Después de contarme que el patólogo tuvo que chequear varias veces que la muestra estaba viva, porque no había habido actividad celular en las dos semanas que estuvieron analizando a Mike bajo el microscopio, me dijo que era probable que hubiese tenido este tumor prácticamente toda mi vida, allí, creciendo a la sombra.

En el Yoga se habla de «samskaras» como marcas profundas que nos dejan los acontecimientos que vivimos, bloqueos en nuestra mente que pueden llegar al cuerpo… teniendo en cuenta que todo lo que está en nuestro cuerpo tiene algún factor emocional, además de lo genético y lo medioambiental… no podía dejar de preguntarme qué fue lo que hizo que dejara que una célula que creció descontrolada terminara transformándose  en algo más grande que un damasco.

En estos meses, descubrí que a los médicos les encanta comparar a los tumores con frutas, los hace parecer más inofensivos. En cambio, parece que los pacientes solemos compararlos con pelotas de diversos deportes, los hace parecer más reales y agresivos.

Escuchó con atención todo lo que tenía para decir, y tomó nota de todo lo que le pareció curioso o un dato trascendente. Me explicó que mi cerebelo tardaría meses en volver a expandirse a su máxima capacidad y que reconectarse con el espacio también sería un desafío para mí. Inmediatamente pensé en las asanas invertidas, en la parada de cabeza, y en otras cosas que aún no he vuelto a hacer y que extraño. Meses. Meses era mejor que nunca.

Y lo que fuese a surgir, yo iba a amar eso… lo que pueda ser…

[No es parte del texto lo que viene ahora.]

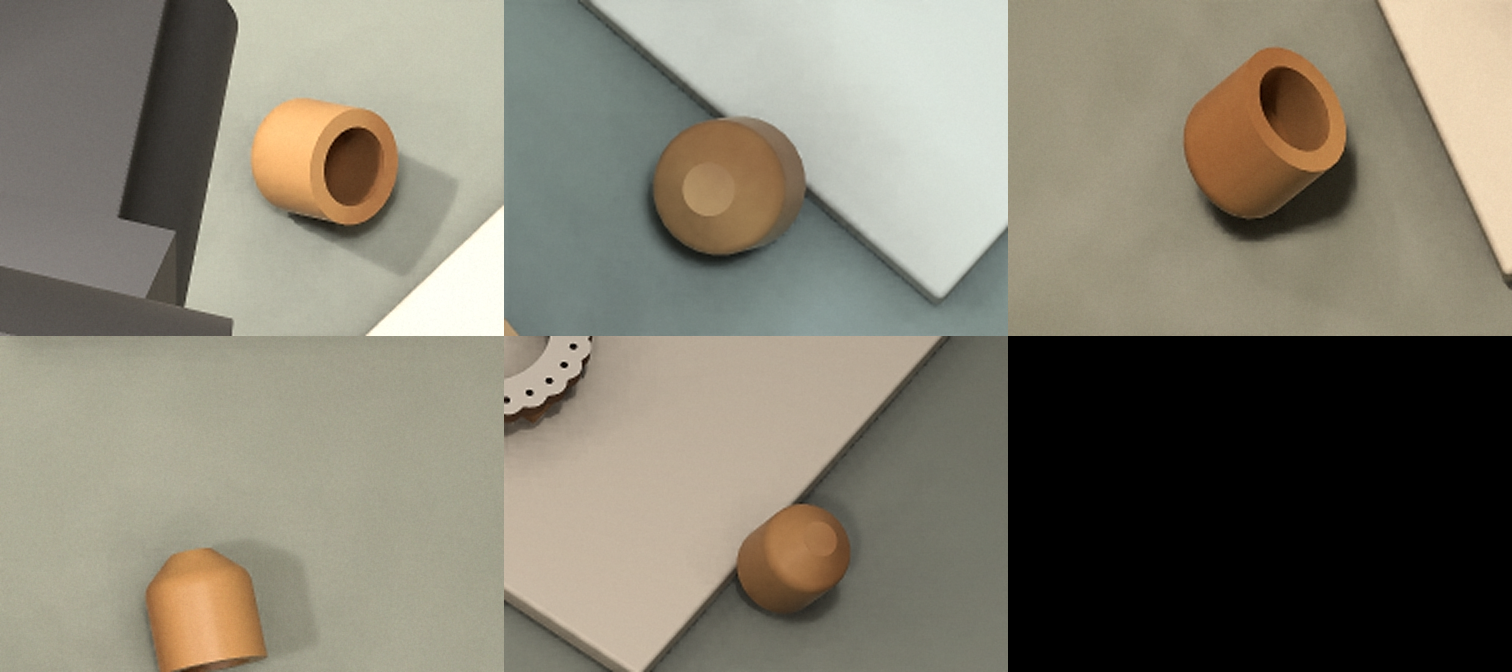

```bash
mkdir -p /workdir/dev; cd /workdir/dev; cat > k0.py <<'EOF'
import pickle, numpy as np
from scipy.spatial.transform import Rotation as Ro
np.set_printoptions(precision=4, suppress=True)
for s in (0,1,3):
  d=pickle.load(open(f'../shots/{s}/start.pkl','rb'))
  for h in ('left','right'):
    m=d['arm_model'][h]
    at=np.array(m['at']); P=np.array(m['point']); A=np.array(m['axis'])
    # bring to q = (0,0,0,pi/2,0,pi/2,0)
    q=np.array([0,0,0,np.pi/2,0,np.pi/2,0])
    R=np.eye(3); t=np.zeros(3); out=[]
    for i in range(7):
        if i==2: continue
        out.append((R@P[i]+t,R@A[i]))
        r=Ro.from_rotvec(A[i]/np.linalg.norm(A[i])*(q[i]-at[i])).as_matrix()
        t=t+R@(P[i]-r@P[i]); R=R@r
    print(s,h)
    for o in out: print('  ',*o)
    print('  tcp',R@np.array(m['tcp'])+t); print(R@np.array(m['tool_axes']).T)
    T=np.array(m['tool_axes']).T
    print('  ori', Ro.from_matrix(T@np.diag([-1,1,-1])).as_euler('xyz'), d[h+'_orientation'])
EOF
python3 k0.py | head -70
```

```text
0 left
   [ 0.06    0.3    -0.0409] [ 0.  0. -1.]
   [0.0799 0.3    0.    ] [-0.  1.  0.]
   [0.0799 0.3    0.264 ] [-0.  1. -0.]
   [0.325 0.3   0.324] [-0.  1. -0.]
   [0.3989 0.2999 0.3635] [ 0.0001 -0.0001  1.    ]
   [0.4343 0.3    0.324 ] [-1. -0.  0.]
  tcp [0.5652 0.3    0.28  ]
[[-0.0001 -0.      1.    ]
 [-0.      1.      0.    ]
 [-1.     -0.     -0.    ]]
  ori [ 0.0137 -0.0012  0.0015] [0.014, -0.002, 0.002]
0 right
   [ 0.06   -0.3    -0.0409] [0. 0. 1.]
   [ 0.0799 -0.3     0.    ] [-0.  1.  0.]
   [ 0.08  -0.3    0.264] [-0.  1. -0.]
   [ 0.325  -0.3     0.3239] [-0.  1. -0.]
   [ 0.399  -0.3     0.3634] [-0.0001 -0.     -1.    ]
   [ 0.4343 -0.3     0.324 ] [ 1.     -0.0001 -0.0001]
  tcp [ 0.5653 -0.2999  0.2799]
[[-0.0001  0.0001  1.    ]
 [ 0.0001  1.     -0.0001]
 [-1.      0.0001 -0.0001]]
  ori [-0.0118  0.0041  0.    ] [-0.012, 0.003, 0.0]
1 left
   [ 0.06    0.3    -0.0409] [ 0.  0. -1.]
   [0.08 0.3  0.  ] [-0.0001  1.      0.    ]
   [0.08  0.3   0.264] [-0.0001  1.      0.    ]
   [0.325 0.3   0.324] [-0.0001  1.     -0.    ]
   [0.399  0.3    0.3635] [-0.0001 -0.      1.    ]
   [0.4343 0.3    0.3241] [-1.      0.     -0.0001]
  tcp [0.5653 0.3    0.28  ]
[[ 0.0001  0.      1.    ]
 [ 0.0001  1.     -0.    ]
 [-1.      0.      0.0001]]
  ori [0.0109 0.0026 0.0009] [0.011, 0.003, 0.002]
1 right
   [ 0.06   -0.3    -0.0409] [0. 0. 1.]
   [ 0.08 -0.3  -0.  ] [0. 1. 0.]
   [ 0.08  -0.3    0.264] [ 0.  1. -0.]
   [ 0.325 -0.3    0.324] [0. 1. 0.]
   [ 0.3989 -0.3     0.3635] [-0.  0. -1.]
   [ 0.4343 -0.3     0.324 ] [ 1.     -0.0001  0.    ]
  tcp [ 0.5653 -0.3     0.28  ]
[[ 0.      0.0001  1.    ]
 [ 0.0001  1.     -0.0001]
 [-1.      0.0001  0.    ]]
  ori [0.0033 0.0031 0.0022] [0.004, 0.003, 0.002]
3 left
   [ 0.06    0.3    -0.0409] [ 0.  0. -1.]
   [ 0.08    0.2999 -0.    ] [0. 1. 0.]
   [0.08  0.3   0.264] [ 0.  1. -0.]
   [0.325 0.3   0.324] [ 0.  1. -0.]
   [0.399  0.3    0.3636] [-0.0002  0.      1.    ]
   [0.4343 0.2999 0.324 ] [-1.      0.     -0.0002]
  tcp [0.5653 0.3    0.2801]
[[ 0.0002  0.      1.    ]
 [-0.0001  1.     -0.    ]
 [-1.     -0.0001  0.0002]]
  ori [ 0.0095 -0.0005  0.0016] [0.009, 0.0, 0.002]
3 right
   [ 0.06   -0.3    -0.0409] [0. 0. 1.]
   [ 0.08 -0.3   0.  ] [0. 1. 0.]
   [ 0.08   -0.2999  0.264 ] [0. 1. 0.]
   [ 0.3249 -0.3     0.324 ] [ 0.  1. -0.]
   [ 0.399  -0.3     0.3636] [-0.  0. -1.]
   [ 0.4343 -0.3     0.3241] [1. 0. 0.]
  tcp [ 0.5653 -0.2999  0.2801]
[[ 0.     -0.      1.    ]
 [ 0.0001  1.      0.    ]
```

Esto de la ubicación espacial es curioso, porque mi cerebelo procesa información que viene del oído medio y de los movimientos que hago, como una forma de medir dónde está el suelo, la pared, etcétera… hay movimientos que me dan la sensación de estar enfrentándome al infinito, y no quizá a la almohada o la puerta del baño.

Estos síntomas extraños me dan sensación de fragilidad, y las imágenes que vi en pantalla en el consultorio a la vez me hacen sentir fuerte, de a ratos indestructible. Creo que esa mezcla de sensaciones representa eso de «amar lo que es».

Esa combinación extraña de sensibilidad y resiliencia, es la que nos da permiso para probar algo distinto, para sentirnos alegres de haber superado algo que parecía insuperable. Cada paso es un logro, y aunque este no sea el último, me devolvió la visión de que la salud es un proceso, un equilibrio, y por sobre todo aceptación y calma.

Le pregunto al médico cuándo vuelvo a verlo, y me dice que todo está tan bien que él cree que directamente cuando se cumpla un año de la operación, no antes. «Cuando menos lo vea, por mí mejor, usted fue el que me abrió la cabeza con una sierra» le contesto y ambos nos reímos.

Cuando llegué de nuevo a la calle, había salido el sol: ya no nevaba. No importa, también hubiese amado que hubiera seguido nevando.